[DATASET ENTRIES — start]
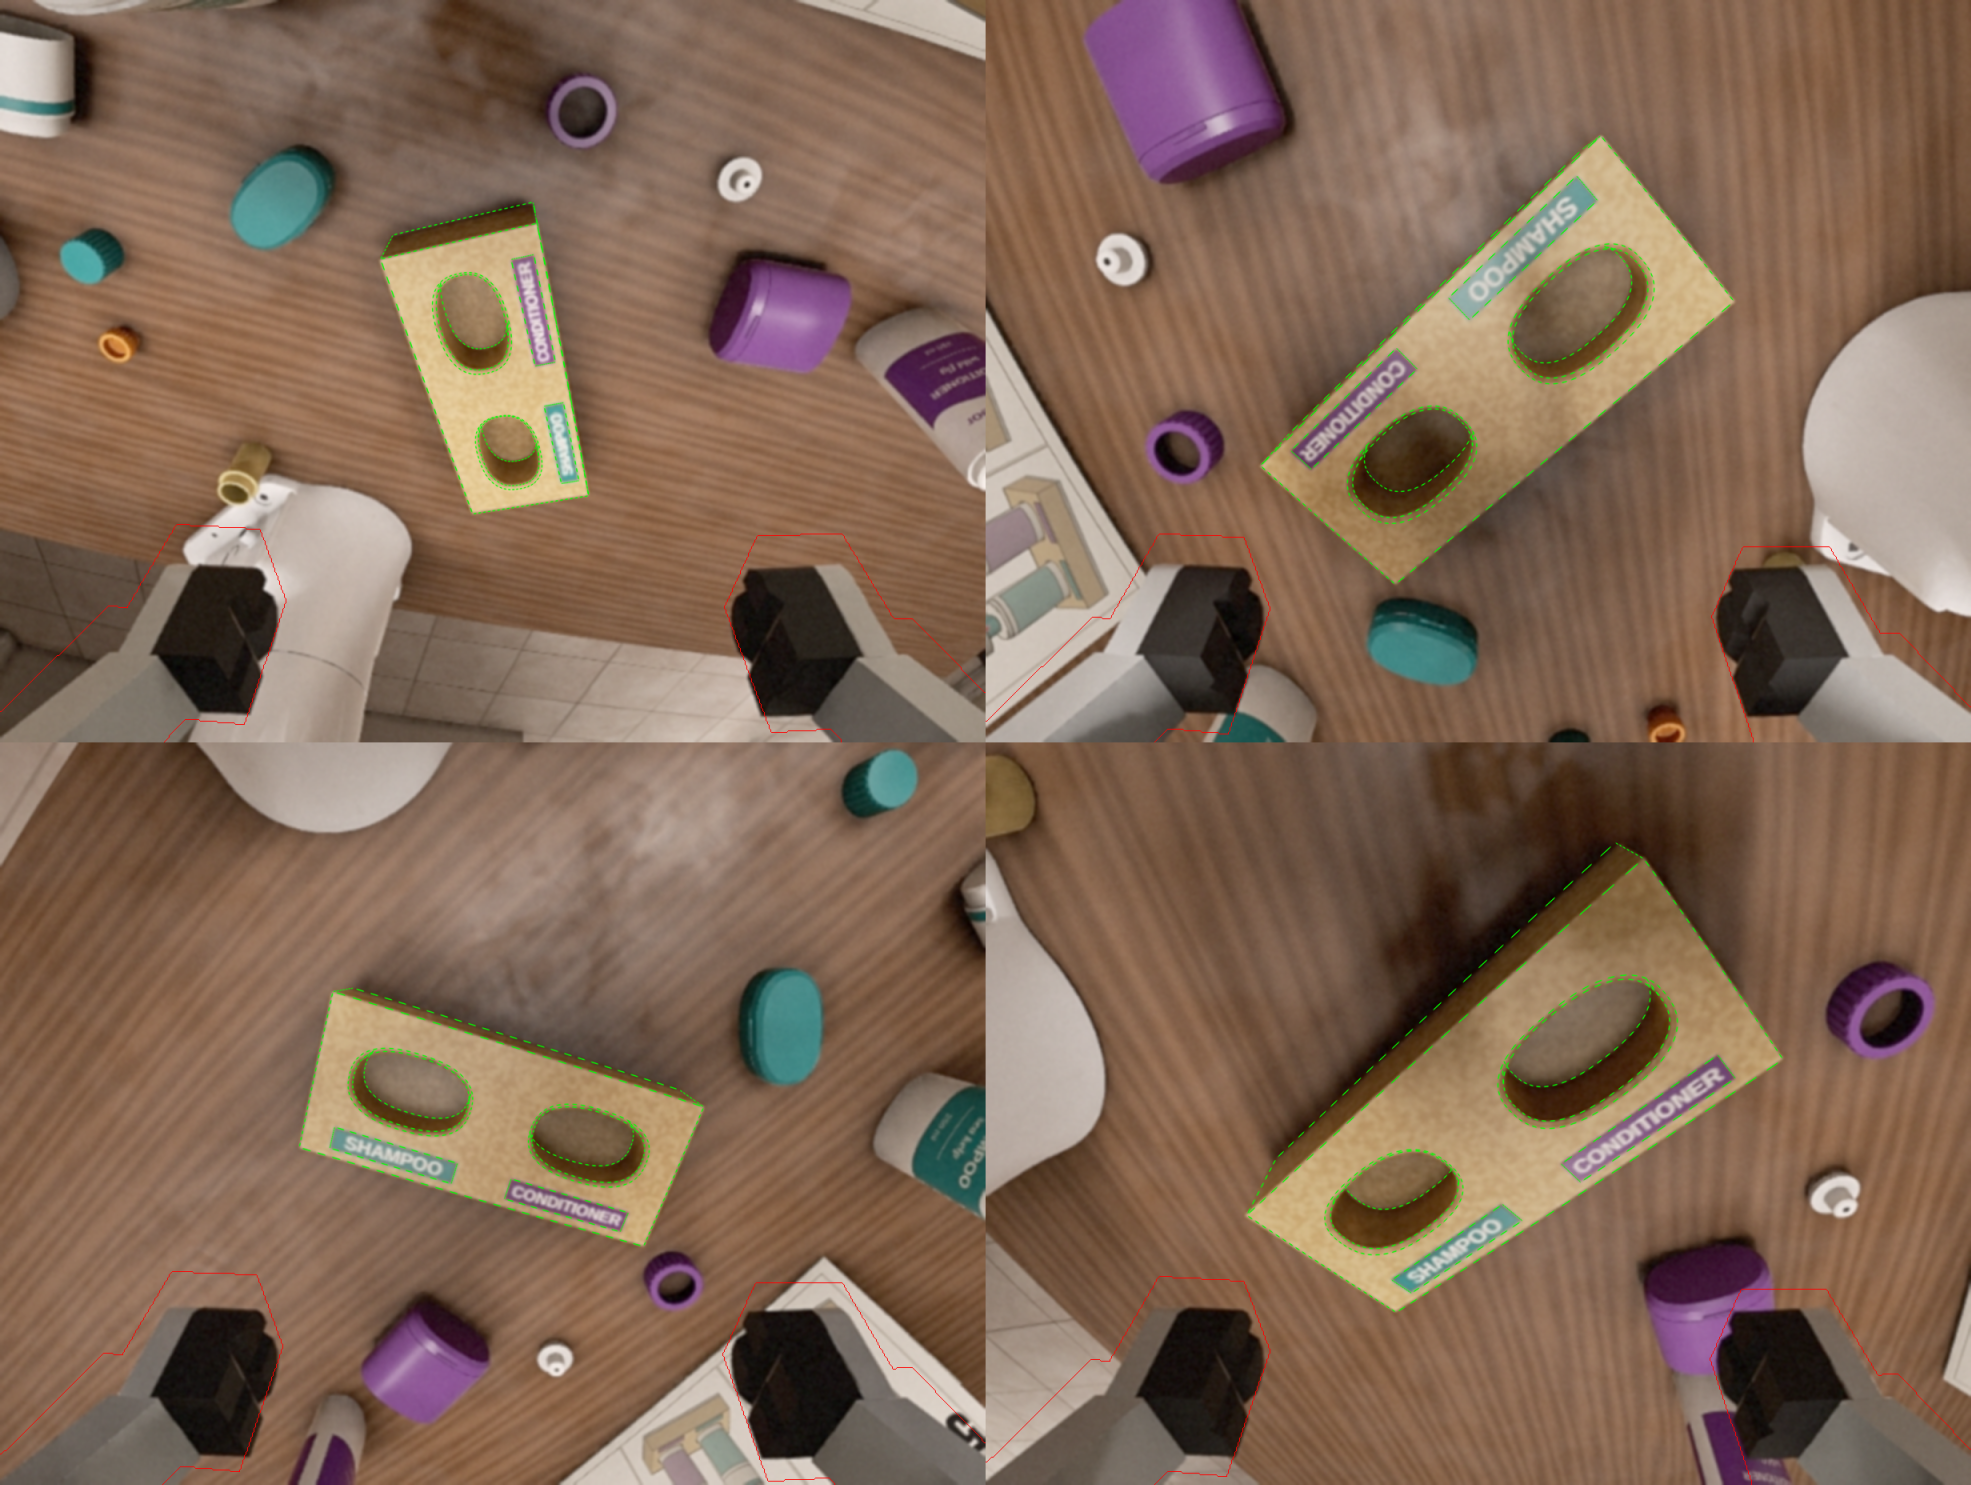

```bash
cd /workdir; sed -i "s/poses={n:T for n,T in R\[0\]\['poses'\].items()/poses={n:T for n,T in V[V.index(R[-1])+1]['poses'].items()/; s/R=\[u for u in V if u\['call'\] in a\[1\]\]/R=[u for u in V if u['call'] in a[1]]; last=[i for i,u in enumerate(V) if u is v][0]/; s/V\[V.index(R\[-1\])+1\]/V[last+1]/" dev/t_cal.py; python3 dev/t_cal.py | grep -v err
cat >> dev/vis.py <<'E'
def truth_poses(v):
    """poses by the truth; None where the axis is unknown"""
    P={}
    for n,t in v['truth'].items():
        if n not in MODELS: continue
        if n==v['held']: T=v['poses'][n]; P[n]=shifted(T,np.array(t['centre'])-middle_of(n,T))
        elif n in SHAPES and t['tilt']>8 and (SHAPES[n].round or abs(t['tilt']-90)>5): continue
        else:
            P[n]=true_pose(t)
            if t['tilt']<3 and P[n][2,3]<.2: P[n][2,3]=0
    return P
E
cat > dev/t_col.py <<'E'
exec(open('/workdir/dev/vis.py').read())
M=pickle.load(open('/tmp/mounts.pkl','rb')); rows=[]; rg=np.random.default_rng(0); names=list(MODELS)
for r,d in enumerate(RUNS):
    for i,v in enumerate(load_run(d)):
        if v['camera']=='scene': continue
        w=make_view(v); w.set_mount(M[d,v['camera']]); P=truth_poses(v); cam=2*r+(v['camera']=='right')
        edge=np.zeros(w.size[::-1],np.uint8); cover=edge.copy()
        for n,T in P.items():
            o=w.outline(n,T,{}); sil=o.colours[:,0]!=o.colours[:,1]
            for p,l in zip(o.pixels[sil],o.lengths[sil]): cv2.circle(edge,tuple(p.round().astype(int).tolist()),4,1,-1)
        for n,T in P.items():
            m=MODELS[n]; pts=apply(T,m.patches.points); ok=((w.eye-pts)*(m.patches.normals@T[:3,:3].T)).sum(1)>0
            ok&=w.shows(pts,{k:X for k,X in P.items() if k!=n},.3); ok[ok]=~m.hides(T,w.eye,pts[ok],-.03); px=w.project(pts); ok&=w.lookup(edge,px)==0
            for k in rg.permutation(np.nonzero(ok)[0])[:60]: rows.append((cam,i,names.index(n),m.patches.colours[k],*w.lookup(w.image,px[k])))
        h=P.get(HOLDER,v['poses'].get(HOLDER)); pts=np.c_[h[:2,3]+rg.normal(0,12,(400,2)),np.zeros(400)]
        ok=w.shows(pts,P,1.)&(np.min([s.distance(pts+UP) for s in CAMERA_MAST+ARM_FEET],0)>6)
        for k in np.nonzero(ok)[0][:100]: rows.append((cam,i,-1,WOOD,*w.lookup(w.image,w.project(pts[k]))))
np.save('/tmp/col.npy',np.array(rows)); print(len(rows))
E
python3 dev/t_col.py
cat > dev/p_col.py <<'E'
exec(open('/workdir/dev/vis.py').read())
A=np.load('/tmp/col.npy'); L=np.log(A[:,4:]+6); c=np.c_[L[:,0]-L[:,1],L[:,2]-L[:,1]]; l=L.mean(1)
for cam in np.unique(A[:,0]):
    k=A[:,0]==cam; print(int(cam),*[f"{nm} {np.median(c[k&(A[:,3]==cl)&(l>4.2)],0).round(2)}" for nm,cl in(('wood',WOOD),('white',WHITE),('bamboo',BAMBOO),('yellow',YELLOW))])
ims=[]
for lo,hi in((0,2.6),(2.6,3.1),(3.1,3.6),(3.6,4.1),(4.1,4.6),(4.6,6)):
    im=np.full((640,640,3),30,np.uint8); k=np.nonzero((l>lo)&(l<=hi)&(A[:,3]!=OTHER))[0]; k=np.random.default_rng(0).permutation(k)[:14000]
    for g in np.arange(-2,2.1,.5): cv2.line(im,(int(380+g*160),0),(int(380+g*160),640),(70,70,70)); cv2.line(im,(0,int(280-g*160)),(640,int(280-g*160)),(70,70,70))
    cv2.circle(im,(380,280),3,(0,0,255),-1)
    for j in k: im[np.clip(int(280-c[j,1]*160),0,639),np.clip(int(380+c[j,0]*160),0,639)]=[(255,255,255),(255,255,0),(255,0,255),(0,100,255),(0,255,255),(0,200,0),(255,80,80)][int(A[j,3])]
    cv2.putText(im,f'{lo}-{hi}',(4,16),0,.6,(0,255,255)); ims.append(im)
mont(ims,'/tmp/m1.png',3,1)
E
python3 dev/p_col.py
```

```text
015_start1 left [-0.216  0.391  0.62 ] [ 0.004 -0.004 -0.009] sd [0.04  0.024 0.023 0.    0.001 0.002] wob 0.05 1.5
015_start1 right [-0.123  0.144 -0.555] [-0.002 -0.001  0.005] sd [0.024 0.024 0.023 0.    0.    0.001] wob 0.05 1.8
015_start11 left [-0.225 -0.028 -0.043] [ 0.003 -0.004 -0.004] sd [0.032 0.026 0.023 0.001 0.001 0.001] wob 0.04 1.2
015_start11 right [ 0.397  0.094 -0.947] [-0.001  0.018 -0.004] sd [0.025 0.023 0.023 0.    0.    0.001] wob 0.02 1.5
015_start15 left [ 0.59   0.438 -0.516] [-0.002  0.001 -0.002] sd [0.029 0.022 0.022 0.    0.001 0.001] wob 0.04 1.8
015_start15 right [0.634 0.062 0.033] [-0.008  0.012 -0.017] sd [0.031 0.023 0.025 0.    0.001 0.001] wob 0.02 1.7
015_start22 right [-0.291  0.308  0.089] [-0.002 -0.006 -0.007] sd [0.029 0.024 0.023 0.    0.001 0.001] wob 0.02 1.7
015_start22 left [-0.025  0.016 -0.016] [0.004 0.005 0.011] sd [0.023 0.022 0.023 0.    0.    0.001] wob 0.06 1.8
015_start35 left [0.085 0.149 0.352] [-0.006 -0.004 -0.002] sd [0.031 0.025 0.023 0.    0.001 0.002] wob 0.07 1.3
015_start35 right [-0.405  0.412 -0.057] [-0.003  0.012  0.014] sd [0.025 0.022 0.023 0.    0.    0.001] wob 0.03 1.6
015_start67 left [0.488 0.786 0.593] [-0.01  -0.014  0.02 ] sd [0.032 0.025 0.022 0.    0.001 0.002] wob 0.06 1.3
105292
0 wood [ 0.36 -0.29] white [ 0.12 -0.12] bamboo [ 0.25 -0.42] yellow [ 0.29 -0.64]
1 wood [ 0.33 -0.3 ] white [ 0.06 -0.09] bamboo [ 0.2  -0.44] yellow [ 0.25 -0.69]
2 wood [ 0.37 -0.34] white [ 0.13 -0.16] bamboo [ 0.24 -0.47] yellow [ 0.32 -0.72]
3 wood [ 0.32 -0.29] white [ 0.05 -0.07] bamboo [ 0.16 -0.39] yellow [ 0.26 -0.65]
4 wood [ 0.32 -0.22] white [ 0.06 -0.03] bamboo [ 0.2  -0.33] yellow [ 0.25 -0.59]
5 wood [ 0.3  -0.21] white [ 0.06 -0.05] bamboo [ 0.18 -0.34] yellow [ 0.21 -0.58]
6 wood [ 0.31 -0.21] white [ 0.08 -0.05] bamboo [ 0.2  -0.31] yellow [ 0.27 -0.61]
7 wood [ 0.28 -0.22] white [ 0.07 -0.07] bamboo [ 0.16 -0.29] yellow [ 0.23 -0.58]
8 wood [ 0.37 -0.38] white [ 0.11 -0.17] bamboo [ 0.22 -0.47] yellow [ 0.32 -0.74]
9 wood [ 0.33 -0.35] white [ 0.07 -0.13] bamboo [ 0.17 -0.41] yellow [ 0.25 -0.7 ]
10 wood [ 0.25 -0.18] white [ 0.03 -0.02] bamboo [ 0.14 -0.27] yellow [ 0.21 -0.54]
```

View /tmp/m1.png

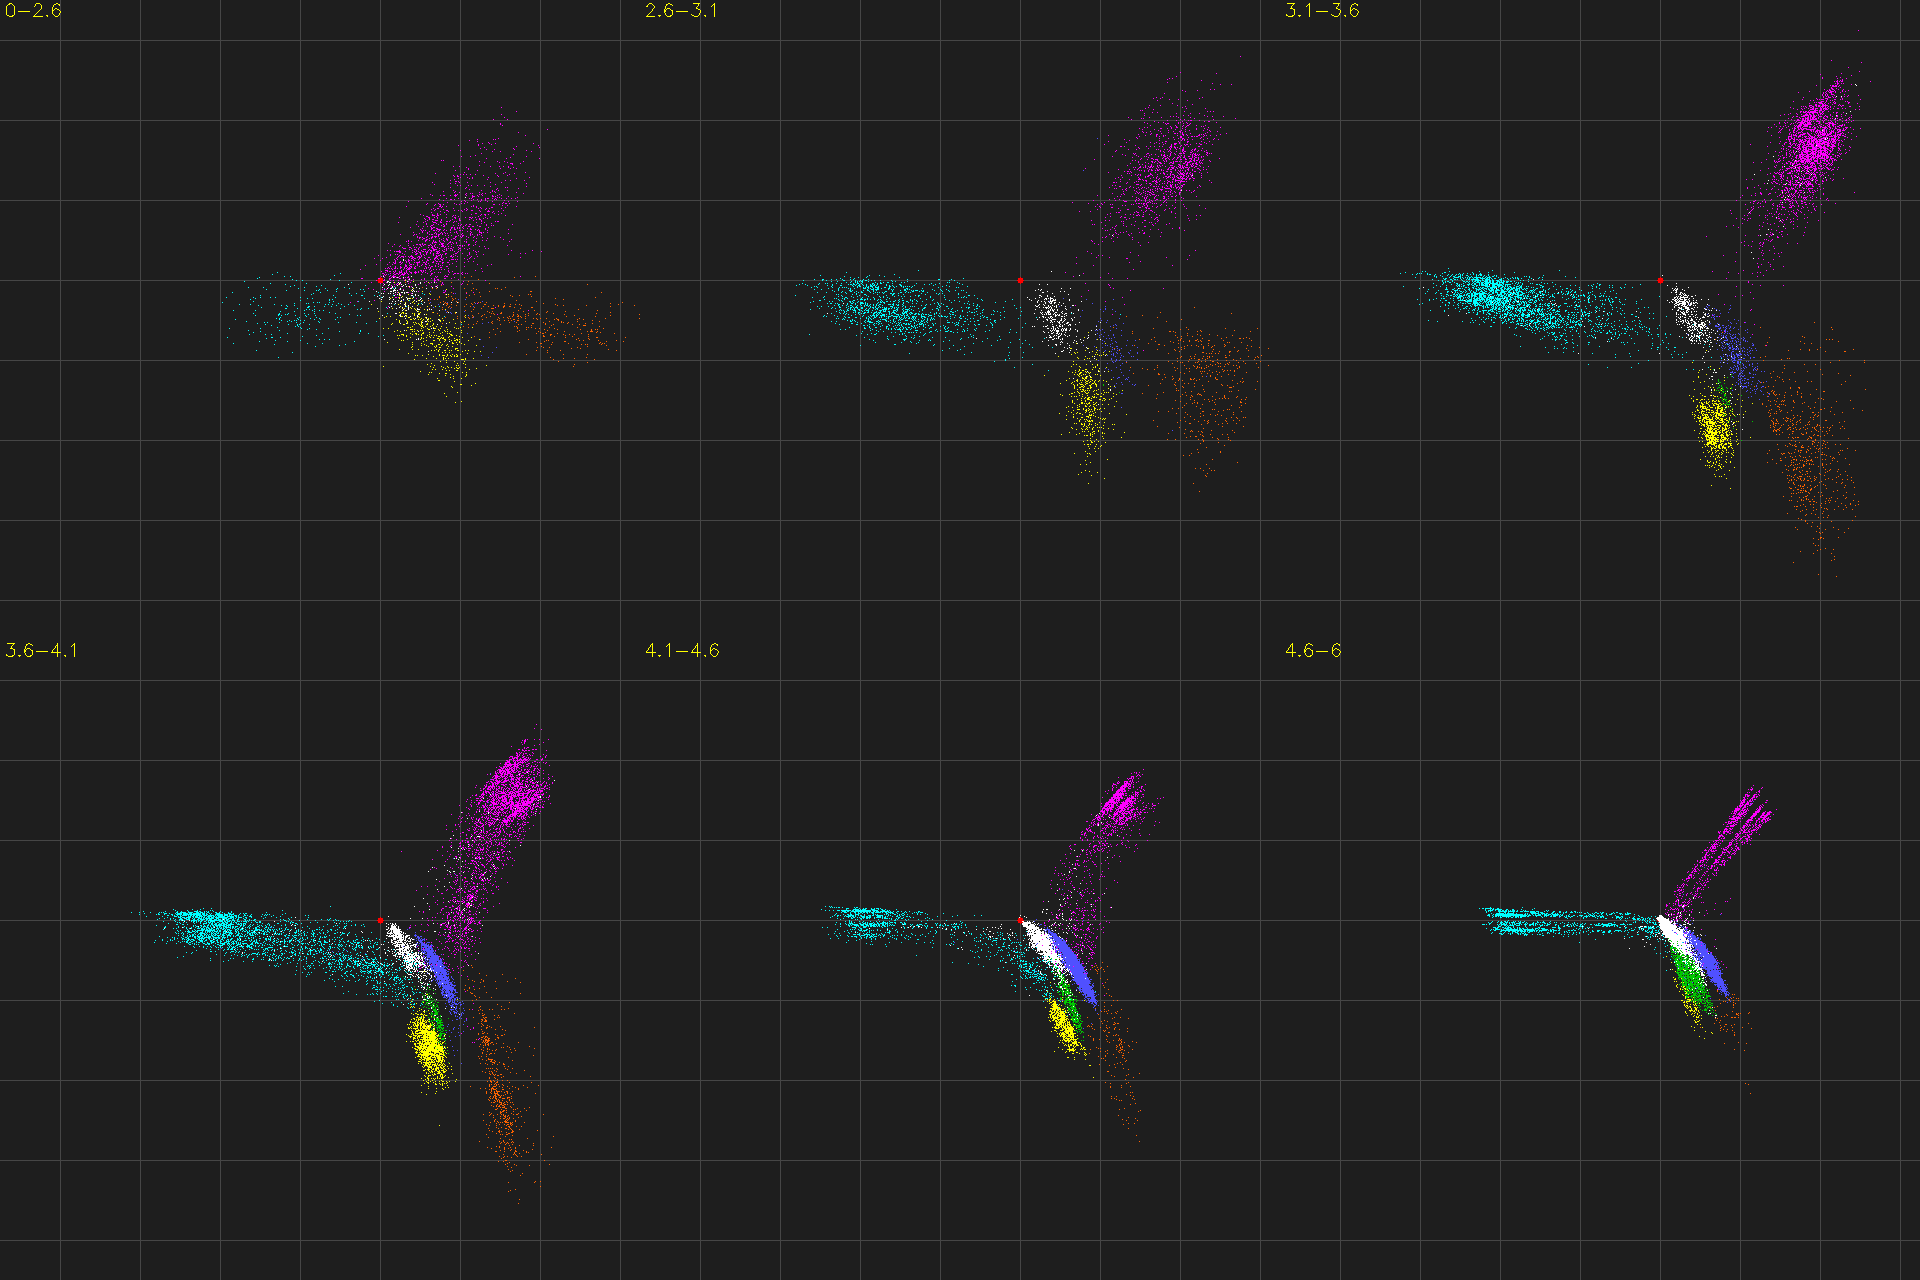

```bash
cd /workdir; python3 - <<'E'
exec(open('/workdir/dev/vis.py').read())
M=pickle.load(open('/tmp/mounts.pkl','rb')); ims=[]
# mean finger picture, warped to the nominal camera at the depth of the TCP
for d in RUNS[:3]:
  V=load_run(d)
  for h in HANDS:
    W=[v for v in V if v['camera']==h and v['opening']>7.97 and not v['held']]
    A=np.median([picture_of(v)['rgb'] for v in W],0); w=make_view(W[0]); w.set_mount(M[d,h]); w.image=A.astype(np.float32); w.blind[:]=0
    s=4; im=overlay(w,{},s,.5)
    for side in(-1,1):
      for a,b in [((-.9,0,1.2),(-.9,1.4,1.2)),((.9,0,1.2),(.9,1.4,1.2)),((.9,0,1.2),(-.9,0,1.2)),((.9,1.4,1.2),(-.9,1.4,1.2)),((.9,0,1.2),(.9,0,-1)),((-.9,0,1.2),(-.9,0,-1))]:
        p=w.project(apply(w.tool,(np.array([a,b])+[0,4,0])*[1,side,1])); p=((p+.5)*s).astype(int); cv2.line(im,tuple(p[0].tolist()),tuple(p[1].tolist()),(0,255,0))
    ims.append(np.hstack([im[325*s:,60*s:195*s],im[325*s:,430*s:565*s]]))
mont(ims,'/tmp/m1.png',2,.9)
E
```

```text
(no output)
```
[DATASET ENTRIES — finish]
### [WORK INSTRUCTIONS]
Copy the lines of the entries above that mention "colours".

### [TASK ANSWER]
            o=w.outline(n,T,{}); sil=o.colours[:,0]!=o.colours[:,1]
            for k in rg.permutation(np.nonzero(ok)[0])[:60]: rows.append((cam,i,names.index(n),m.patches.colours[k],*w.lookup(w.image,px[k])))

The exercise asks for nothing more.